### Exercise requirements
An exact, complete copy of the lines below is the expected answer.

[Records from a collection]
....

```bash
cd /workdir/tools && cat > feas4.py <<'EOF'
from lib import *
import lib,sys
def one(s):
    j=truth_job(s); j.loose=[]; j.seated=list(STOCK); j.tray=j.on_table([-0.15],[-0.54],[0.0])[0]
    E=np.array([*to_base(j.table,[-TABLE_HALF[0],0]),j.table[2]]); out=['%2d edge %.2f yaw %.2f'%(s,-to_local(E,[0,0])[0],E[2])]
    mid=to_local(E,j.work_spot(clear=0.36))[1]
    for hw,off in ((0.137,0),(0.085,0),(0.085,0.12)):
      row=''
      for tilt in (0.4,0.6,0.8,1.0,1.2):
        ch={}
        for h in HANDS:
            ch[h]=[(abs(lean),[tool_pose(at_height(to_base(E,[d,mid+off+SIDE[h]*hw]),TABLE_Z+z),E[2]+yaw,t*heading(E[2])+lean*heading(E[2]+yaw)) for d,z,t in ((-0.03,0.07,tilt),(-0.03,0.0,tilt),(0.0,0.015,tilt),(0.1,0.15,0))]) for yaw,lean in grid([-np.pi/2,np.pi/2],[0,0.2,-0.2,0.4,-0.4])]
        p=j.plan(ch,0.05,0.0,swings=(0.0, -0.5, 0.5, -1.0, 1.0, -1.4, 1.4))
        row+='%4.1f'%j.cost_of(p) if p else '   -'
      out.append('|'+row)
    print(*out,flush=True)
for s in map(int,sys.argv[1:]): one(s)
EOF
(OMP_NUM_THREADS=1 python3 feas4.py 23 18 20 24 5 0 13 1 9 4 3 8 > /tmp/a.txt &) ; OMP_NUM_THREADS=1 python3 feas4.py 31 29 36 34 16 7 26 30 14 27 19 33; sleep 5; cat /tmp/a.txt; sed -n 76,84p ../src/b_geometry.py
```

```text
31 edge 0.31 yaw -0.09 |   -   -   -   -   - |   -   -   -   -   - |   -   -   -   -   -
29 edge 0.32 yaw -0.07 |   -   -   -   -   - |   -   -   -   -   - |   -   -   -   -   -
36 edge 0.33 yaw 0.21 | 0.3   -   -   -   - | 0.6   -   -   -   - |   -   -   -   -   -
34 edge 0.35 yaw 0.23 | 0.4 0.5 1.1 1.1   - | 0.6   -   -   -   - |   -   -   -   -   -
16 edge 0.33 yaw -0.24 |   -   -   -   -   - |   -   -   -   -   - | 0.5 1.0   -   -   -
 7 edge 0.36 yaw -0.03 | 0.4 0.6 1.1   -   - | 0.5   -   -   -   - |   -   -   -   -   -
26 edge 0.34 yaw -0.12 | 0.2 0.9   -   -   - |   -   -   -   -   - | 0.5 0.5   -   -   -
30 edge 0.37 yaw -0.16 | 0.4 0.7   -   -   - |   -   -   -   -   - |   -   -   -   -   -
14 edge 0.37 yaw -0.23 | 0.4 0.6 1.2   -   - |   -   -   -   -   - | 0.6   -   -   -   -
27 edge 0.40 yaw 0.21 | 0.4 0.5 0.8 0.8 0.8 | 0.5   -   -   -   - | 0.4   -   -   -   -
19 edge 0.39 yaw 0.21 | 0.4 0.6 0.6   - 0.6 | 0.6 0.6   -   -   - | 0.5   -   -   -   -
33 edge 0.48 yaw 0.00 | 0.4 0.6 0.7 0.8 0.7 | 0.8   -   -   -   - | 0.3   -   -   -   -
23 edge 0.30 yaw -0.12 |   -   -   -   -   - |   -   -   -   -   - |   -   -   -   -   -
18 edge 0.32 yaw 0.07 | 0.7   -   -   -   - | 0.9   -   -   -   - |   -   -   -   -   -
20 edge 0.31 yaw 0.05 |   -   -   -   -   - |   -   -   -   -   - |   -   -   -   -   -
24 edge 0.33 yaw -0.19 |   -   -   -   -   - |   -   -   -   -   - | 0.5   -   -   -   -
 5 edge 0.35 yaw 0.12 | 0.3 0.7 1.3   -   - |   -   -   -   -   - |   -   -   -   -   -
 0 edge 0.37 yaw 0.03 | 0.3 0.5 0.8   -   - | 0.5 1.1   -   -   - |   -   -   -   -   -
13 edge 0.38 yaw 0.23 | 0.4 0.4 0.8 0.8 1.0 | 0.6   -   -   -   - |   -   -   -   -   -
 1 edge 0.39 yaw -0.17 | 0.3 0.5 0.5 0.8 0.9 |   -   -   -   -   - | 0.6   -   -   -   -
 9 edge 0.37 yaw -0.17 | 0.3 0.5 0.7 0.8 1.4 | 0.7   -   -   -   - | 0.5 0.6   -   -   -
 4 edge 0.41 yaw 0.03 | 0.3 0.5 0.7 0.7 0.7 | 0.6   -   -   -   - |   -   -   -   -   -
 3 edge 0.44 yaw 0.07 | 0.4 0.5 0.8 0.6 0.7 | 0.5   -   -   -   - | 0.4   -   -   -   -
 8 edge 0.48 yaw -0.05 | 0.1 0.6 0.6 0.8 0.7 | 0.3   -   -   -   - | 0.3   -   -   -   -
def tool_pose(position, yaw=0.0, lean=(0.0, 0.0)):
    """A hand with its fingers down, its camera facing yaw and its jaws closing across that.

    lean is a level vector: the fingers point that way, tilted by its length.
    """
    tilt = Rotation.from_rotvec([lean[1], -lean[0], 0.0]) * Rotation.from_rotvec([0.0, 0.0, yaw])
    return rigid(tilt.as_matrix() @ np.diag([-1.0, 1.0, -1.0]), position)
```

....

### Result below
```bash
cd /workdir/tools && cat > feas4.py <<'EOF'
from lib import *
import lib,sys
def one(s):
    j=truth_job(s); j.loose=[]; j.seated=list(STOCK); j.tray=j.on_table([-0.15],[-0.54],[0.0])[0]
    E=np.array([*to_base(j.table,[-TABLE_HALF[0],0]),j.table[2]]); out=['%2d edge %.2f yaw %.2f'%(s,-to_local(E,[0,0])[0],E[2])]
    mid=to_local(E,j.work_spot(clear=0.36))[1]
    for hw,off in ((0.137,0),(0.085,0),(0.085,0.12)):
      row=''
      for tilt in (0.4,0.6,0.8,1.0,1.2):
        ch={}
        for h in HANDS:
            ch[h]=[(abs(lean),[tool_pose(at_height(to_base(E,[d,mid+off+SIDE[h]*hw]),TABLE_Z+z),E[2]+yaw,t*heading(E[2])+lean*heading(E[2]+yaw)) for d,z,t in ((-0.03,0.07,tilt),(-0.03,0.0,tilt),(0.0,0.015,tilt),(0.1,0.15,0))]) for yaw,lean in grid([-np.pi/2,np.pi/2],[0,0.2,-0.2,0.4,-0.4])]
        p=j.plan(ch,0.05,0.0,swings=(0.0, -0.5, 0.5, -1.0, 1.0, -1.4, 1.4))
        row+='%4.1f'%j.cost_of(p) if p else '   -'
      out.append('|'+row)
    print(*out,flush=True)
for s in map(int,sys.argv[1:]): one(s)
EOF
(OMP_NUM_THREADS=1 python3 feas4.py 23 18 20 24 5 0 13 1 9 4 3 8 > /tmp/a.txt &) ; OMP_NUM_THREADS=1 python3 feas4.py 31 29 36 34 16 7 26 30 14 27 19 33; sleep 5; cat /tmp/a.txt; sed -n 76,84p ../src/b_geometry.py
```

```text
31 edge 0.31 yaw -0.09 |   -   -   -   -   - |   -   -   -   -   - |   -   -   -   -   -
29 edge 0.32 yaw -0.07 |   -   -   -   -   - |   -   -   -   -   - |   -   -   -   -   -
36 edge 0.33 yaw 0.21 | 0.3   -   -   -   - | 0.6   -   -   -   - |   -   -   -   -   -
34 edge 0.35 yaw 0.23 | 0.4 0.5 1.1 1.1   - | 0.6   -   -   -   - |   -   -   -   -   -
16 edge 0.33 yaw -0.24 |   -   -   -   -   - |   -   -   -   -   - | 0.5 1.0   -   -   -
 7 edge 0.36 yaw -0.03 | 0.4 0.6 1.1   -   - | 0.5   -   -   -   - |   -   -   -   -   -
26 edge 0.34 yaw -0.12 | 0.2 0.9   -   -   - |   -   -   -   -   - | 0.5 0.5   -   -   -
30 edge 0.37 yaw -0.16 | 0.4 0.7   -   -   - |   -   -   -   -   - |   -   -   -   -   -
14 edge 0.37 yaw -0.23 | 0.4 0.6 1.2   -   - |   -   -   -   -   - | 0.6   -   -   -   -
27 edge 0.40 yaw 0.21 | 0.4 0.5 0.8 0.8 0.8 | 0.5   -   -   -   - | 0.4   -   -   -   -
19 edge 0.39 yaw 0.21 | 0.4 0.6 0.6   - 0.6 | 0.6 0.6   -   -   - | 0.5   -   -   -   -
33 edge 0.48 yaw 0.00 | 0.4 0.6 0.7 0.8 0.7 | 0.8   -   -   -   - | 0.3   -   -   -   -
23 edge 0.30 yaw -0.12 |   -   -   -   -   - |   -   -   -   -   - |   -   -   -   -   -
18 edge 0.32 yaw 0.07 | 0.7   -   -   -   - | 0.9   -   -   -   - |   -   -   -   -   -
20 edge 0.31 yaw 0.05 |   -   -   -   -   - |   -   -   -   -   - |   -   -   -   -   -
24 edge 0.33 yaw -0.19 |   -   -   -   -   - |   -   -   -   -   - | 0.5   -   -   -   -
 5 edge 0.35 yaw 0.12 | 0.3 0.7 1.3   -   - |   -   -   -   -   - |   -   -   -   -   -
 0 edge 0.37 yaw 0.03 | 0.3 0.5 0.8   -   - | 0.5 1.1   -   -   - |   -   -   -   -   -
13 edge 0.38 yaw 0.23 | 0.4 0.4 0.8 0.8 1.0 | 0.6   -   -   -   - |   -   -   -   -   -
 1 edge 0.39 yaw -0.17 | 0.3 0.5 0.5 0.8 0.9 |   -   -   -   -   - | 0.6   -   -   -   -
 9 edge 0.37 yaw -0.17 | 0.3 0.5 0.7 0.8 1.4 | 0.7   -   -   -   - | 0.5 0.6   -   -   -
 4 edge 0.41 yaw 0.03 | 0.3 0.5 0.7 0.7 0.7 | 0.6   -   -   -   - |   -   -   -   -   -
 3 edge 0.44 yaw 0.07 | 0.4 0.5 0.8 0.6 0.7 | 0.5   -   -   -   - | 0.4   -   -   -   -
 8 edge 0.48 yaw -0.05 | 0.1 0.6 0.6 0.8 0.7 | 0.3   -   -   -   - | 0.3   -   -   -   -
def tool_pose(position, yaw=0.0, lean=(0.0, 0.0)):
    """A hand with its fingers down, its camera facing yaw and its jaws closing across that.

    lean is a level vector: the fingers point that way, tilted by its length.
    """
    tilt = Rotation.from_rotvec([lean[1], -lean[0], 0.0]) * Rotation.from_rotvec([0.0, 0.0, yaw])
    return rigid(tilt.as_matrix() @ np.diag([-1.0, 1.0, -1.0]), position)
```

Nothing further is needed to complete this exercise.